Source: Images by Freepik

Bitcoin has brought us the concept of a digital asset stored in a decentralized database called Blockchain.

Blockchain, however, can store much more than just value (i.e. the amount of coins we own). A blockchain can also store computer programs. These are called “smart contracts” (smart contracts), but this can be a somewhat confusing term since it is not a real contract. It is merely a computer program (code).

How are smart contracts different from regular computer programs?

Once a Smart Contract is uploaded to the Blockchain, it can never be deleted or changed (just like no one can delete the amount of Bitcoin someone owns). Once something is stored in the blockchain, it stays there forever.

You can’t store code in the Bitcoin blockchain, but you can store it in the Ethereum blockchain (that’s why they say Ethereum is a “smart contracts blockchain”).

This way, programmers can create decentralized programs (smart contracts / smart contracts) that allow lending / borrowing between many people, as well as buying / selling tokens (no central exchange needed anymore) and much more.
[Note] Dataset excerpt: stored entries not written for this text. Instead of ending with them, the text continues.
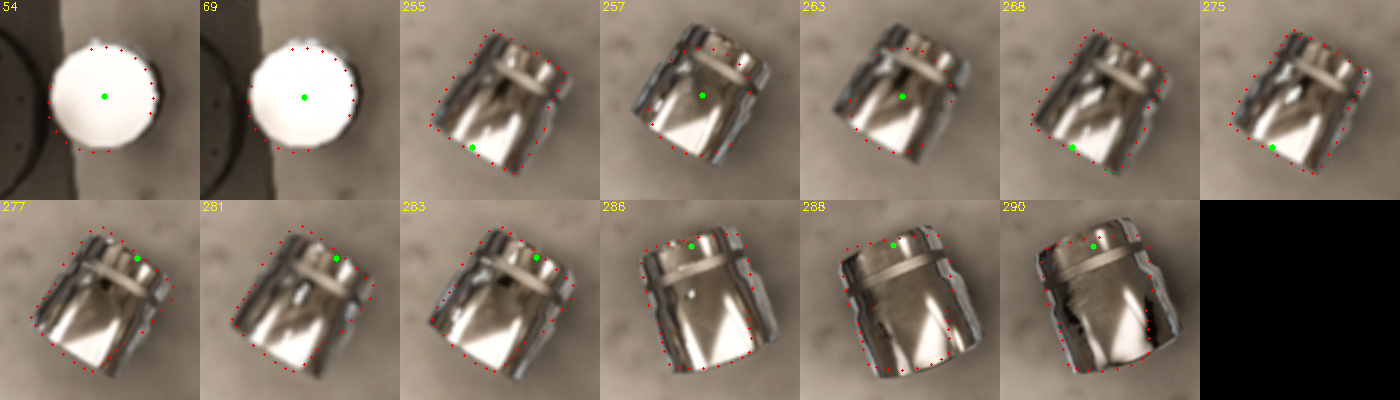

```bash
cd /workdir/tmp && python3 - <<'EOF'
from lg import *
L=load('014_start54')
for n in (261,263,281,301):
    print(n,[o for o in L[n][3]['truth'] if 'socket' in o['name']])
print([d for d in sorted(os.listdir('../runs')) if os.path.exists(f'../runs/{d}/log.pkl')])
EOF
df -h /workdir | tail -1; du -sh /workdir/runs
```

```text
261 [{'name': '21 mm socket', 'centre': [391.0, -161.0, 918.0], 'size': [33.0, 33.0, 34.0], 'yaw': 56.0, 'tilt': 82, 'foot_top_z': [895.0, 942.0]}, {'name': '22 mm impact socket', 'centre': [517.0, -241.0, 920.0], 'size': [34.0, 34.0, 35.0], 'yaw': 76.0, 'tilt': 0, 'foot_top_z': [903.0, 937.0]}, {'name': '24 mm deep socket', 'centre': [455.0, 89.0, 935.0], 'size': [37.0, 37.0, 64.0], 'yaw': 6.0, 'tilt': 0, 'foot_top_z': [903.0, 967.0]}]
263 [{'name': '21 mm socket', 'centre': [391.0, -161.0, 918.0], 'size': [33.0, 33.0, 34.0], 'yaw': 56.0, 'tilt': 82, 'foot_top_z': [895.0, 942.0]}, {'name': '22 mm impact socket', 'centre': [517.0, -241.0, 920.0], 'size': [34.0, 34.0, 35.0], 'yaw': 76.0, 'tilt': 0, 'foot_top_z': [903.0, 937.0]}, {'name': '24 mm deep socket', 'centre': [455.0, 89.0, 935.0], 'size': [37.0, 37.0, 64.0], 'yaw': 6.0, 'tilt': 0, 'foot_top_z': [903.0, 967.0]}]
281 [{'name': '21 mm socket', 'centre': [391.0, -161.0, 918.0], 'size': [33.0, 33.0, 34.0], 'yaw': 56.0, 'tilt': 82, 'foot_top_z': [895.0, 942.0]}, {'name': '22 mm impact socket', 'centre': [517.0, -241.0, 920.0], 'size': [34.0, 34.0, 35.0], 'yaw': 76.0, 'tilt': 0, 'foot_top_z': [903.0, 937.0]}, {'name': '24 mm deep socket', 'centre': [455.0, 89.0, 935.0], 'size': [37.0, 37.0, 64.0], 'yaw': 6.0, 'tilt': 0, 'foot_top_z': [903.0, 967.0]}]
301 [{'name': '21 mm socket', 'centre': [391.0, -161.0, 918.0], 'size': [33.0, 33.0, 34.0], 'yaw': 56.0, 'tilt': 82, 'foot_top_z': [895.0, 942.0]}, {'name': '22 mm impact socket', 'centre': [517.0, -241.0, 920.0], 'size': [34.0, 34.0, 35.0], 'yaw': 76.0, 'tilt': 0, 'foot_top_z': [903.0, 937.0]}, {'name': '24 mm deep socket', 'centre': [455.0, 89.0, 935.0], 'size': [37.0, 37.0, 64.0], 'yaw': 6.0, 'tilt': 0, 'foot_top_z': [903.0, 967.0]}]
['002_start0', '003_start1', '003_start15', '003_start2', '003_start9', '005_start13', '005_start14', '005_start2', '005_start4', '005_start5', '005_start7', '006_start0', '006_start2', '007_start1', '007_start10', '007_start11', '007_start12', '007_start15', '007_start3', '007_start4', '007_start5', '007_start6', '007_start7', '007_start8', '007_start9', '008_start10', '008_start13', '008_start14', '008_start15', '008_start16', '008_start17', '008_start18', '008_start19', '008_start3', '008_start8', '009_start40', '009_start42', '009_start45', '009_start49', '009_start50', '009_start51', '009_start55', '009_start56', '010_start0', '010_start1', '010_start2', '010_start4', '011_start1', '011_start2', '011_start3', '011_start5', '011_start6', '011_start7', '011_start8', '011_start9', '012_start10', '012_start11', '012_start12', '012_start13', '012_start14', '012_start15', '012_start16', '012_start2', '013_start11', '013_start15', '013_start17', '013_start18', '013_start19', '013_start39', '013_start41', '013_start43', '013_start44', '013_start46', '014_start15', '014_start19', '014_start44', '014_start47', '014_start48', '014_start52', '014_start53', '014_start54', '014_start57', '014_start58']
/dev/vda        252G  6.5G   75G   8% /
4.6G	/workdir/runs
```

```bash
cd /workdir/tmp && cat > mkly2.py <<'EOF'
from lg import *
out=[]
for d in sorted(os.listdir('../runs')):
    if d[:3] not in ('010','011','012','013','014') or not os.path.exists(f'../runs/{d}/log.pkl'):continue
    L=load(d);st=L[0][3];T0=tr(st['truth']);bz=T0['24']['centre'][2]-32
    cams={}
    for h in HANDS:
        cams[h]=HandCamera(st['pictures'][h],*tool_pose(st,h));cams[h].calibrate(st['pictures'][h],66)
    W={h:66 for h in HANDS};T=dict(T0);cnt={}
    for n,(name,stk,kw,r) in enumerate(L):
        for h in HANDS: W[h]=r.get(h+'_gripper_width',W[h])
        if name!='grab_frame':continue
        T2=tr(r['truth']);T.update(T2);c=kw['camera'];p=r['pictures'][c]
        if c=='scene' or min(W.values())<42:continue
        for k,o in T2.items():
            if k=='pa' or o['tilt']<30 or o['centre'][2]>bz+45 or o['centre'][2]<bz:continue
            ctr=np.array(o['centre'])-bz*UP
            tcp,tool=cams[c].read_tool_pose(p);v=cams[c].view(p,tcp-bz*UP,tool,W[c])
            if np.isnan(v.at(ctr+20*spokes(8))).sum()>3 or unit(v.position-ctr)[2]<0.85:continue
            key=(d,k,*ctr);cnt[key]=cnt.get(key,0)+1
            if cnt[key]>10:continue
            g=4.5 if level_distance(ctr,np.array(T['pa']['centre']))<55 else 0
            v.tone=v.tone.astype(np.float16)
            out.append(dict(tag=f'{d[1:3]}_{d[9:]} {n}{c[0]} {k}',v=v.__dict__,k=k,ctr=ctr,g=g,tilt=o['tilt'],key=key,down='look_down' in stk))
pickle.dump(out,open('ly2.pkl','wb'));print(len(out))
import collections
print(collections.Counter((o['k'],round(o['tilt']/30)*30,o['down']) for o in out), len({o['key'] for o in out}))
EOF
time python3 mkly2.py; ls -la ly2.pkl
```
This is what we call DeFi.,

DeFi: how ready-to-wear blockchain-based finance works

What does DeFi mean?

DeFi is short for Decentralized Finance or Decentralized Financial System.

This means that any financial service (such as lending, borrowing, trading, etc.) that we know from traditional finance can be performed in a decentralized and freely accessible manner in DeFi.

How does this affect me? Why should I care that something is decentralized and freely accessible?

Decentralization means that you have complete control over your own funds. There is no middleman in the middle who can freeze your finances.

Of course, such circumstances are very rare in the Western world, but someone living in a non-democratic country can face such consequences (if he/she speaks against the government, for example).

Open access means that one can use a service regardless of where one lives, gender, nationality, or race. Smart contracts do not discriminate.

Europeans often face such issues when trying to use web services from U.S. technology companies. This is not necessarily related to discrimination, but because the country is not supported. Blockchain applications (smart contracts) don’t care which country you are from, anyone can use them.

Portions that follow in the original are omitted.